Bunye: Marawi siege aftermath

FOR me, one of the memorable photographs to come out following the liberation of Marawi shows two soldiers holding up the flag at ground zero. It was the soldiers' effort to symbolize that once again the republic is supreme in the war-torn city.

It is a proud moment not just for government troops but all Filipinos.

The flag symbolizes our country and everything we hold dear. Our troops showed that they are ready, willing and able to make the sacrifice just to keep it flying.

In Marawi, 162 of our brave soldiers paid with their lives. Hundreds more were rendered permanently incapacitated.

The scene in Marawi should remind us never ever to take the flag for granted.

A flag-raising of sorts also occurred in 1945.

Filipino troops belonging to the United States Armed Force in the Philippines -- Northern Luzon or USAFIP-NL -- were fighting the last stages of the Battle of Bessang Pass.

The Battle of Bessang Pass consisted of a series of battles fought over almost six months. The initial battle was fought in Bitalac, Tagudin, on January 8, 1945, while the last was waged on June 14, 1945 at Nangyatan Hill.

In between, bloody see-saw battles were fought in Lower Cadsu Ridge, Upper Cadsu Ridge, Lamagan Ridge, Laguiatan Hill, Magun Hill and Baracbac Point.

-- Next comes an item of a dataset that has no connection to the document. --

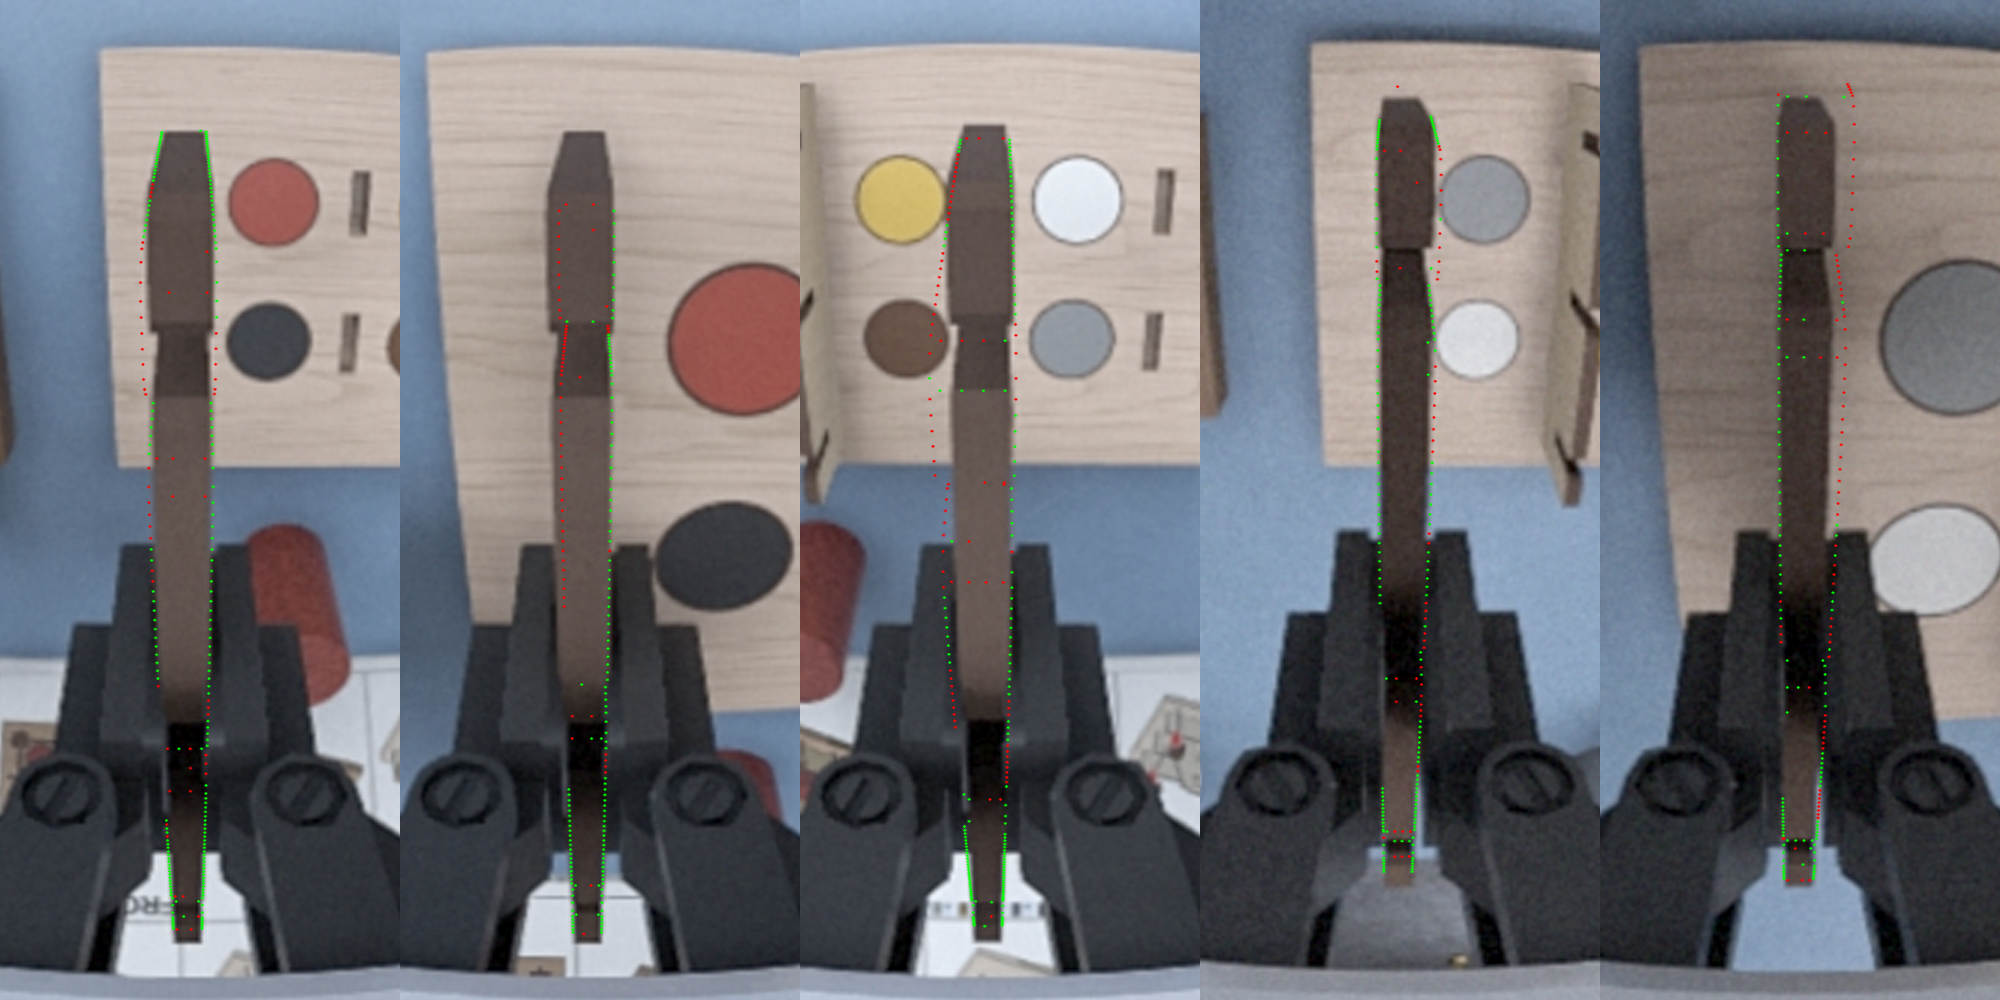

The Filipinos were trying to dislodge the 4,000 strong Japanese shock troops directly under the command of General Yushiharu Ozaki. Ozaki was waging a bloody rear-guard action to protect Tomoyuki Yamashita who had fled to Bontoc from his Baguio headquarters.

The last bloody encounter took place on June 14, 1945. Capt. Emilio Narcise and his men charged Nangyatan Hill where the Japanese kept their munitions.

After an hour-long battle, Narciso and his men had control of the hill.

To signify Filipino victory, Narcise hoisted a make-shift flag. It consisted of a GI-issue olive green towel!

The Battle of Bessang Pass was over.

About 3,400 gallant Filipinos were either killed or wounded in this epic battle which forced the eventual surrender of Tomoyuki Yamashita.

Last Tuesday, President Rody Duterte declared Marawi liberated. The declaration coincided with the announcement that two, perhaps even three, of the leaders who staged the siege have been killed. The bodies of Isnilon Hapilon and Omar Maute have been positively identified. As of this writing, that of Mahmud Ahmad, a Malaysian national suspected of financing the attack on Marawi, still has to be confirmed via DNA testing.

Some observers called the President's announcement "premature" since a pocket of twenty to thirty terrorists were still fighting. Nevertheless, the outcome is more or less clear. The end for the holdouts is near.

Flashback again to 1945.

General McArthur made a similar "premature" move which signaled the end of the Battle of Manila. The Battle of Manila lasted 29 days.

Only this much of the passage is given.